Argumentalmente, la propuesta adquirió así una mayor trascendencia, porque la pérdida de identidad de Pablo se convirtió en una excusa para indagar en su cerebro sesgado un pasado que toda la humanidad tenemos en común.
“Me interesa lo ancestral de la memoria, pero también hay que ponerse preguntas sobre el presente y la pregunta es qué piso”, nos introduce Lorca a las experiencias de su proceso de investigación en esta ocasión.
Junto a Merino ha descendido tanto a las entrañas de Madrid y Barcelona como a las Cuevas de Puente Viesgo en Cantabria. En su documentación han explorado los subterráneos rurales, pero también los urbanos. Y lo han hecho de forma legal e ilegal.
Ambos acompañaron a exploradores urbanos y a los Mossos d´Esquadra de Barcelona de la Unidad de Subsuelo. “La espeleología es más normal que lo que hacen estos dos colectivos. Lo que hacen los primeros es enfrentarse a riesgos personales y multas motivados por retos de descubrimiento, pero también me resulta fascinante la policía que deriva en unidad específica y los persiguen a ellos”, contrasta el dramaturgo, quien desvela que tras el título de la obra hay un inconformismo marca de la casa.

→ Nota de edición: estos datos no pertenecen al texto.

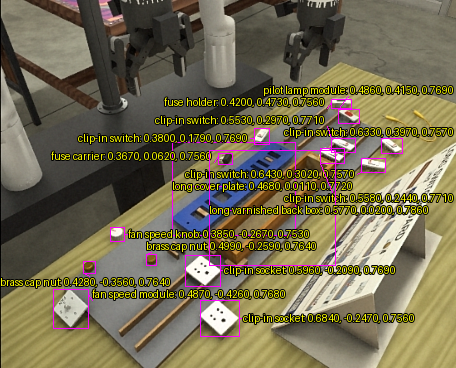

En un mundo cultural marcado por el algoritmo y las fórmulas, Titzina pugna por salir de la linealidad en las propuestas escénicas. “Estoy cansado de vodeviles y de historias de familias donde no se profundiza”, se confiesa.
Desde el extremo opuesto de los lugares comunes, Búho propone una espeleología personal hacia el interior, y en esa inmersión, Pablo se siente atraído por esta rapaz nocturna, muy ligada a la mitología. En la Antigua Grecia acompañaba a Atenea, diosa del conocimiento, y representaba la sabiduría. Algunas tribus americanas lo ligan a la protección en la oscuridad. Los mayas, por su parte, lo consideraban un mensajero del inframundo, por hallarse en el linde entre la vida y la muerte.
En Búho es el alter ego del protagonista, “su medio para transitar ese mundo de oscuridad”. La compañía trasciende su drama con fantasía, metáfora y abstracción para conectar la obra con la poesía.